Es tan alto el aprecio por las obras maestras de Rulfo que las razones para escribir o para dejar de hacerlo forman parte del terreno de las leyendas.
 
Federico Campbell tuvo la oportunidad de conversar con el escritor y cuestionarlo sobre las interrogantes que aún nos preocupan.
 
“Siempre que se habla de Juan Rulfo surgen las mismas preguntas, ¿por qué dejó de escribir?, ¿por qué entró en el silencio después de 30 años de haber publicado Pedro Páramo?”, cuestiona, Campbell.
 
Publicado Pedro Páramo, vino el silencio.
 
“Después del año 1955, cuando Rulfo tenía 38 años, dejó de escribir, escribía cosas, pero nunca volvió a publicar. El silencio de Rulfo se fue haciendo leyenda. Nadie supo bien por qué, a pesar de todas las especulaciones”.
 
Campbell recuerda que lo conoció alrededor de 1963 ó 64, en el departamento que habitaba Rulfo con su mujer y sus hijos en la Glorieta de Chilpancingo, sobre la Avenida Insurgentes en la Ciudad de México.
 
“Y luego a lo largo de la vida me lo encontraba en los cafés, en las librerías de viejo, como la de Polo Duarte, en la calle de Hidalgo, por la Alameda. Muchas tardes coincidiamos en el Ágora, él estaba tomando café, fumaba cigarros Pall Mall que alguien de contrabando le conseguía; nunca en mi vida lo vi borracho, nunca lo vi tomado, lo digo porque dicen que tenía un problema de alcoholismo”.
 
Los encuentros quedaron asentados en la memoria del tijuanense, pero algunas confesiones de Rulfo las revelaría Campbell.
 
“Yo escribí unas cosas terribles sobre Juan Rulfo, terribles para la familia de Juan Rulfo. En mi libro Post escritum triste escribí, que es un libro sobre la impotencia literaria, acerca de porqué un escritor deja de escribir, porque no puede seguir escribiendo”.
 
Campbell trata el tema con mucha delicadeza, pero no teme abordarlo.
 
“El caso es que escribí cosas que ahora no me atrevería a escribir.

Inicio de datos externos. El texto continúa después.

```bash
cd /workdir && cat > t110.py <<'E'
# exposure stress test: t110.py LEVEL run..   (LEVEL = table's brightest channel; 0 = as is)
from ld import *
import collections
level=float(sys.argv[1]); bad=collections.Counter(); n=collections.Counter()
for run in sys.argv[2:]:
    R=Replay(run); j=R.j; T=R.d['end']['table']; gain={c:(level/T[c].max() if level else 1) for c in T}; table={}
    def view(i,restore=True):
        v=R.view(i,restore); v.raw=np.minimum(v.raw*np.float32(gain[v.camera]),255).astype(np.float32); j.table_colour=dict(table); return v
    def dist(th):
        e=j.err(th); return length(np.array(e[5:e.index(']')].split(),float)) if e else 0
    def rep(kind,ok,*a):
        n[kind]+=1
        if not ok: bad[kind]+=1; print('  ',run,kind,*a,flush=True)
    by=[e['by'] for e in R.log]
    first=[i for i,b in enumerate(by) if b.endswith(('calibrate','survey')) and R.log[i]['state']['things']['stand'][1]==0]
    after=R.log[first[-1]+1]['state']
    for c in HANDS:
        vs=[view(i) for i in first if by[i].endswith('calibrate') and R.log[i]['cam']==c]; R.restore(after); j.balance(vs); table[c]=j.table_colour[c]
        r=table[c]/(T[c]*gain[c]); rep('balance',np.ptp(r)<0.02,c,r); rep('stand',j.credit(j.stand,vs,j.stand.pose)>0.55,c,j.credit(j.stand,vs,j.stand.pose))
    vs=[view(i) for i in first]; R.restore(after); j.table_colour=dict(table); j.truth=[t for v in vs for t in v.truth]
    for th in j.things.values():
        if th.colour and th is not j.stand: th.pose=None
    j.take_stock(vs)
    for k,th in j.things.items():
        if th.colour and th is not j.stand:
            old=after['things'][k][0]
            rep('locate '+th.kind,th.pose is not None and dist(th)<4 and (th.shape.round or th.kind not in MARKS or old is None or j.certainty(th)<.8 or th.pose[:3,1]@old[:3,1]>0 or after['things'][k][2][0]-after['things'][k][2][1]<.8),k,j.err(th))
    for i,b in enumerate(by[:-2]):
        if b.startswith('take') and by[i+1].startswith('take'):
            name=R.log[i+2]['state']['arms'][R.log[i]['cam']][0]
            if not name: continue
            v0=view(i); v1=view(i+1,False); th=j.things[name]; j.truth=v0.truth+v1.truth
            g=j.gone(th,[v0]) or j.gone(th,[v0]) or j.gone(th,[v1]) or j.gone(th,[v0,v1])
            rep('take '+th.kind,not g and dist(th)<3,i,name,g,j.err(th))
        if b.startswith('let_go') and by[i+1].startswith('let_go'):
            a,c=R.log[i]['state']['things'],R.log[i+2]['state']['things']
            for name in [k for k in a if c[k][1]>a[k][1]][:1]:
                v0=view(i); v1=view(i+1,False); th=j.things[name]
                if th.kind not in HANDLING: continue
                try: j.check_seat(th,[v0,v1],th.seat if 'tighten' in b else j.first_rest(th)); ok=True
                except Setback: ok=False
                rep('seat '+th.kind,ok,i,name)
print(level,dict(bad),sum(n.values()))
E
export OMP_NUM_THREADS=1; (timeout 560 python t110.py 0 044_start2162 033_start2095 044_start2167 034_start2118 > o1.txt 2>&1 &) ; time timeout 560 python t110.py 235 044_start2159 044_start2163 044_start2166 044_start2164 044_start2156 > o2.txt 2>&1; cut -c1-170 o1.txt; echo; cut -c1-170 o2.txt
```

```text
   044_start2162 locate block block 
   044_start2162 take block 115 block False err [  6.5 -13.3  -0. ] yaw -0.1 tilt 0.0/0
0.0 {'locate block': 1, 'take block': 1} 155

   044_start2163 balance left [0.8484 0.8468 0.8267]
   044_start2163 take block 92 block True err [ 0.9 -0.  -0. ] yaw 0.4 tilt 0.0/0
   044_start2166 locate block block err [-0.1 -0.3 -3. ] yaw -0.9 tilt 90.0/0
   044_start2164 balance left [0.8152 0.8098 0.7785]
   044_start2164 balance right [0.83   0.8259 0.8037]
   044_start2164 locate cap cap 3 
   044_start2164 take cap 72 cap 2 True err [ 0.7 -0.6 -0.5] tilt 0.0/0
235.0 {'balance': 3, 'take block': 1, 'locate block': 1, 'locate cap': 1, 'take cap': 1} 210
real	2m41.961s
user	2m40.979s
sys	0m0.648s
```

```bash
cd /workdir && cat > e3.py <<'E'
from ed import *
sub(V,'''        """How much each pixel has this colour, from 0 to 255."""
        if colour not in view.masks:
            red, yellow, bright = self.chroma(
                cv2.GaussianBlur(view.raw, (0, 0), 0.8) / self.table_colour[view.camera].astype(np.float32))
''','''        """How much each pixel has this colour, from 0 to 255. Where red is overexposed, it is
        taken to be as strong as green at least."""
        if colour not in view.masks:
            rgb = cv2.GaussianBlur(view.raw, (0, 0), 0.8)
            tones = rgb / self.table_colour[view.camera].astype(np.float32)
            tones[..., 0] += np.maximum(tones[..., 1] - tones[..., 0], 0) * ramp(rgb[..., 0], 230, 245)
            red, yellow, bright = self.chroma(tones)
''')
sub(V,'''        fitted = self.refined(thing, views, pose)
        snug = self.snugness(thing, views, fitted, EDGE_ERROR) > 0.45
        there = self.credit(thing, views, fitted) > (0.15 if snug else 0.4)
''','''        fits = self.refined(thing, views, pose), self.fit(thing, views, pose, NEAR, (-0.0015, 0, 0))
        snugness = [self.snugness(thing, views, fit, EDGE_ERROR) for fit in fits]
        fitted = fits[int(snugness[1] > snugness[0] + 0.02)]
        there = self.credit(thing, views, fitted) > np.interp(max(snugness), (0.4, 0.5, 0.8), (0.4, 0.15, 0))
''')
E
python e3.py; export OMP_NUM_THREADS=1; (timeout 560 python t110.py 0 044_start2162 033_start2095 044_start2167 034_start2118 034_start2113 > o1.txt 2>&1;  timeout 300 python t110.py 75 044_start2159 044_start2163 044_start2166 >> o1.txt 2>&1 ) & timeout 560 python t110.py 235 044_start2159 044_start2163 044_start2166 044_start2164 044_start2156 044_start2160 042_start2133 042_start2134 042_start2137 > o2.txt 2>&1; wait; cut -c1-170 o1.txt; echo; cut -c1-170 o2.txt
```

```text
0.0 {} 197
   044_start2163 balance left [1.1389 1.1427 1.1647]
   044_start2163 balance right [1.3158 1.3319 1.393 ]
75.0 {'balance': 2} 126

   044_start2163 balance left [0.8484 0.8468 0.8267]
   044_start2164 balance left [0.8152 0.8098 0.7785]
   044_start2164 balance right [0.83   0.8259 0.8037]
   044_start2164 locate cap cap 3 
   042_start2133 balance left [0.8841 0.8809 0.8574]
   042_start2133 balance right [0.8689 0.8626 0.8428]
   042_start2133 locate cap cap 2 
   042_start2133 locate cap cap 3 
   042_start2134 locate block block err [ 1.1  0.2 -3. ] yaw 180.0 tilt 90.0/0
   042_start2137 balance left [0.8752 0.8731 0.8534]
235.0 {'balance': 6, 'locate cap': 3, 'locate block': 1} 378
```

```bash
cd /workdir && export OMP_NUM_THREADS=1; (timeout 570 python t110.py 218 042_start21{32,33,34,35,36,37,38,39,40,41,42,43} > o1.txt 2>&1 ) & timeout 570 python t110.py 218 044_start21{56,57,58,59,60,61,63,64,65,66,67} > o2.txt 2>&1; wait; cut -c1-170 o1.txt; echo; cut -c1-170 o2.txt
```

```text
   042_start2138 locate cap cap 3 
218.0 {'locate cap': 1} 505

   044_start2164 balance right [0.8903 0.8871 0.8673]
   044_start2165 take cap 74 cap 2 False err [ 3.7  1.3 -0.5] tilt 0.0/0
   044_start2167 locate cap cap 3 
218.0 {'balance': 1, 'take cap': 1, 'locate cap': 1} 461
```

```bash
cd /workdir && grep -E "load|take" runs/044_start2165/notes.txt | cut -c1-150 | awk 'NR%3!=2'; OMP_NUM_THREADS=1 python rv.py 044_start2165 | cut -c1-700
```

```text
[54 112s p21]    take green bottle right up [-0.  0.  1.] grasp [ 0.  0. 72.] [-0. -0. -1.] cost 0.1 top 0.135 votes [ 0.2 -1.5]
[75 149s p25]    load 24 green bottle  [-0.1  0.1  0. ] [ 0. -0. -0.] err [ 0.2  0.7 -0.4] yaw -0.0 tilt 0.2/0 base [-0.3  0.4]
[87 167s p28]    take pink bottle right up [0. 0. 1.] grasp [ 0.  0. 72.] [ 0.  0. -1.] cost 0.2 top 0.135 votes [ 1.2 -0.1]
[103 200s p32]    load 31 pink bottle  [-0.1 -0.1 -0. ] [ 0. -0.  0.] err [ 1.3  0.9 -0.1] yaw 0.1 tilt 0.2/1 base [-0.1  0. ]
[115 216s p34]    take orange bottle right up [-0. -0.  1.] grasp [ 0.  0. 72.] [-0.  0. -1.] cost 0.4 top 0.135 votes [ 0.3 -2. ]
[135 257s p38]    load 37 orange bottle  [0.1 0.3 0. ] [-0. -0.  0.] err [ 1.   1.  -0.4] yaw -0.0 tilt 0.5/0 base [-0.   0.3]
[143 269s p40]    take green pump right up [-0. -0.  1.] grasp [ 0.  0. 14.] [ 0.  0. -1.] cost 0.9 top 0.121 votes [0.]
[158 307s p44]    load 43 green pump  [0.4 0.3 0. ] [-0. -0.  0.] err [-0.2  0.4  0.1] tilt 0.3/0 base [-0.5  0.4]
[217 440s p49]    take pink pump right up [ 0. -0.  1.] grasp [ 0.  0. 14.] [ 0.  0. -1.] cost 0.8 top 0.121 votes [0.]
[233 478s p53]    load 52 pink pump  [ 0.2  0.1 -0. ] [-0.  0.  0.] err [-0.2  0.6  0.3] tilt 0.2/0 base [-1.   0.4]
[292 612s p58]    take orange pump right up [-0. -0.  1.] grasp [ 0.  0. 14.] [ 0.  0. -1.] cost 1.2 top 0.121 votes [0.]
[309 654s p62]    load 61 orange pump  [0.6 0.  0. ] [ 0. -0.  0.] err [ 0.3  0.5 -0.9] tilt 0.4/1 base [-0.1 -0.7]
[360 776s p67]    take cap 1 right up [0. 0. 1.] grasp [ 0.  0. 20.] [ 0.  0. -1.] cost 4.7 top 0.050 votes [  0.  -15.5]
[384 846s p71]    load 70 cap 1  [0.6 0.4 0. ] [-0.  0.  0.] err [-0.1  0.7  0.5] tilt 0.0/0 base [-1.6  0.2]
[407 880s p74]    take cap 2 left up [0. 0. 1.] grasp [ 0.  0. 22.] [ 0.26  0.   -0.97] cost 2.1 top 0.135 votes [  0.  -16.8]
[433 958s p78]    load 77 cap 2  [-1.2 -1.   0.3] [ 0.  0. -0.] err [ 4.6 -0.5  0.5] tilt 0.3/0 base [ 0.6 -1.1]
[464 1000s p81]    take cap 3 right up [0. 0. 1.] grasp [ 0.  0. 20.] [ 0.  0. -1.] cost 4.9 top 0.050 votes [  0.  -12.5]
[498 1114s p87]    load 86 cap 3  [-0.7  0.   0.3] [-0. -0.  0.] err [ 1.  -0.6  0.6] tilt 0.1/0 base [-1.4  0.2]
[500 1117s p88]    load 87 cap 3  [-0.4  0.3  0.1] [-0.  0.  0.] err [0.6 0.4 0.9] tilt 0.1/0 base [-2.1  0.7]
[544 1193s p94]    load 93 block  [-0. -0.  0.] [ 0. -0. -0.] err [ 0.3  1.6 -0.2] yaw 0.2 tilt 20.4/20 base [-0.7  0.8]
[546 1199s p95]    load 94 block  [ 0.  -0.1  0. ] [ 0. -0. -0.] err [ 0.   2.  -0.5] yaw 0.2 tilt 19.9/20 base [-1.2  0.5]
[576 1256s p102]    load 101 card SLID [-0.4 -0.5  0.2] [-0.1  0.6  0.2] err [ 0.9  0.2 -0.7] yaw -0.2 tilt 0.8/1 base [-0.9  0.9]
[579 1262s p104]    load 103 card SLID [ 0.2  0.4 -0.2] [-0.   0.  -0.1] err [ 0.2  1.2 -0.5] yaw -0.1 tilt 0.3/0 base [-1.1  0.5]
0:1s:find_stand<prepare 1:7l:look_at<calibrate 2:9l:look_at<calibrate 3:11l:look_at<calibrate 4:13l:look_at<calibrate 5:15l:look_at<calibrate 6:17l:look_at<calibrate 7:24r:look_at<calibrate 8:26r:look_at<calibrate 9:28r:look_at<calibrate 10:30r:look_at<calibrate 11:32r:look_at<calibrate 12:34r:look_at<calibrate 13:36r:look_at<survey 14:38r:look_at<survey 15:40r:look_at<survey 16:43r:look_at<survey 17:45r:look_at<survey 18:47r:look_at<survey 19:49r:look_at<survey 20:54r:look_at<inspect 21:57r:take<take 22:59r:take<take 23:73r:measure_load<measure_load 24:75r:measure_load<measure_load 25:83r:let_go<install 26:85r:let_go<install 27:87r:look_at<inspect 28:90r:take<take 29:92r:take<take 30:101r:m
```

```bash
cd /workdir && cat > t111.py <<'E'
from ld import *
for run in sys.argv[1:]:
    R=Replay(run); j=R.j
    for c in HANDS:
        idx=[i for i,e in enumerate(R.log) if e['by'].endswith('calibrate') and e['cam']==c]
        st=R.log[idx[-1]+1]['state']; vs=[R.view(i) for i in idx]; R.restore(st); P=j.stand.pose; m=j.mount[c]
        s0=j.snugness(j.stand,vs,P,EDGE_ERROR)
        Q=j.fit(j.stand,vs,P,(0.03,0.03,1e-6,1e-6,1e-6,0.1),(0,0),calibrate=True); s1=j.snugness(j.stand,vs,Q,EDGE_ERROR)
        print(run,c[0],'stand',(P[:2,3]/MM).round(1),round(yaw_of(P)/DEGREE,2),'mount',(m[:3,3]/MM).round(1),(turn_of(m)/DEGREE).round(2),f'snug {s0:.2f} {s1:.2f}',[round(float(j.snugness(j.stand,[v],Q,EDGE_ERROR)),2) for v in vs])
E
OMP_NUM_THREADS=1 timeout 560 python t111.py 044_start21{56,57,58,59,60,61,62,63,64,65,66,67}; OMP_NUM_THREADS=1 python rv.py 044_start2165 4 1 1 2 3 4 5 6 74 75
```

Conté cosas que Juan me decía en el Ágora. A mí Juan me dijo que él había dejado de escribir porque se había sometido a una cura antialcohólica en el Hospital La Floresta de Tlalpan, y a partir de entonces, dijo, se me fueron las ganas”.
 
Además de la confesión, Campbell tuvo acceso a información que confirmó la versión.
 
“Yo supe por otro lado, porque conocí a algunos médicos, que le habían practicado electrochoques, y todo eso lo conté en mi libro. Y por todo eso entendí que muchos años después, la familia de Juan, su esposa y sus hijos no tuvieran mucho aprecio por mí”.
 
A pesar de la molestia de los familiares que después mandarían hacer la biografía oficial de Juan Rulfo, Campbell se mantiene fiel a sus recuerdos.
 
“Lo que yo escribí en el libro fue que Juan dejó de escribir porque se sometió a una cura antialcohólica y le dieron electrochoques, pero él me lo contó a mí, me lo dijo a mí”.
 
El escritor y periodista asegura que siempre sintió que las confesiones de Rulfo eran verdaderas.
 
“Yo a veces sentía que a mí me contaba cosas que no le contaba a otros, a amigos o a su familia”.
 
De las revelaciones difíciles, Campbell pasa a describir a un Rulfo muy humano.
 
“Padecía mucho del estómago, comía muy poco, era muy flaco, de poco apetito y fumaba siempre sus Pall Mall sin filtro y su coca cola. Y contra lo que muchas personas creen era muy buen conversador, pero en corto”.
 
También aborda la relación de Rulfo con otros escritores de la época que de alguna manera se involucraron en el trabajo y la vida del escritor jalisciense.
 
“Era muy tierno, cariñoso y también malhumorado, de pronto hablaba mal de (Juan José) Arreola, de (Antonio) Alatorre, pero no había desprecio, yo siempre he pensado que él quiso mucho a Arreola”.
 
Al tocar a los contemporáneos de Rulfo, Campbell arriba a otro asunto espinoso, la polémica desatada por algunos críticos que afirmaban que Arreola o Alatorre cambiaron el final de Pedro Páramo.
 
Campbell rechaza la idea, basado en las propias declaraciones de los escritores y propone que tal vez conocieron los trabajos preliminares y emitieron alguna crítica o comentario, propios del trabajo literario.
 
El periodista asegura que Rulfo mentía con la intención de fabular, un recurso que le permitía seguir en la literatura aún y cuando estaba conversando.
 
“Rulfo mentía, entre comillas, para mantener en funcionamiento su fantasía, su memoria fabuladora, era su manera de seguir escribiendo.
 
“A veces se iba mentalmente, como si no prestara atención, pero lo cierto es que estaba escribiendo. Al conversar también escribía y ponía a prueba ante su interlocutor lo que inventaba”.
 
Para Campbell, el autor de Pedro Páramo apenas podía contener su vocación como escritor.
 
“Vivía en la fantasía, y como a Pirandello, la fantasía lo habitaba, nació escritor, siempre estaba escribiendo, escribía hasta cuando callaba”.

Noroeste
Ariel Noriega
Sinaloa, México
Miércoles 24 de mayo de 2017.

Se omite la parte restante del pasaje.